Se per un attimo si esce dalla propria bolla e si comincia a guardarsi intorno, si possono osservare gli altri come se fossero in perfetta solitudine (la stessa cosa succede in macchina: per questo al semaforo vedi gente che si trucca o che va alla ricerca di tesori perduti dentro le proprie narici). E si possono vedere i piccoli tic o le manie che ognuno di noi ha, quei gesti inconsci che tendiamo a ripetere senza rendercene conto. Chi alza gli occhi o il sopracciglio, chi si gira i pollici, chi si aggiusta i capelli, chi si mangia le unghie e chi si tocca la barba. Senza accorgercene perché i tic sono come il solletico: su se stessi non funzionano, non esistono, solo gli altri possono farlo.

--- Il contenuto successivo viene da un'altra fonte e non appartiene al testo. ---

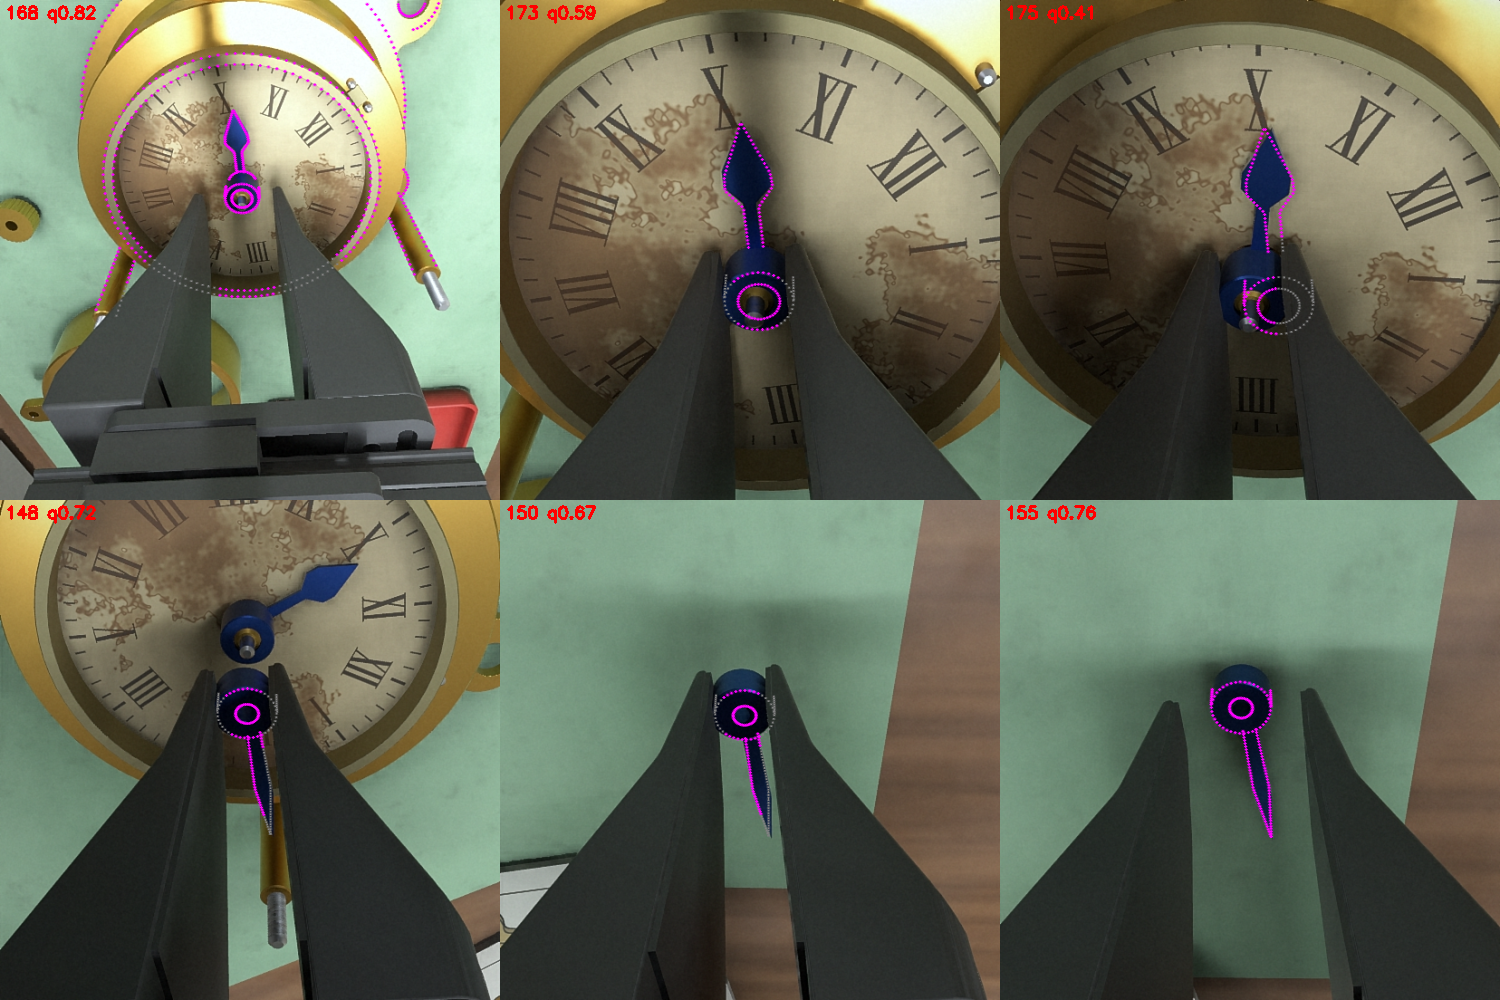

E non possiamo farci nulla, non possiamo nasconderli, perché fanno parte di quella modalità di presentarsi agli altri che non abbiamo scelto, ma che utilizziamo automaticamente. Forse per nascondere quello che siamo veramente? Perché noi siamo convinti di non avere tic (a parte Nadal, forse!) Ma allora chi siamo veramente? Forse, se riuscissimo a uscire da noi stessi e osservarci con gli occhi degli altri, stenteremmo a riconoscerci. Una volta di più le cose, le persone, la realtà, non sono quello che sembrano. Eliminati i tic, tolte maschere e scudi, almeno noi, lo sappiamo chi siamo realmente?

Troppe domande, mi sa che mi rimetto a leggere.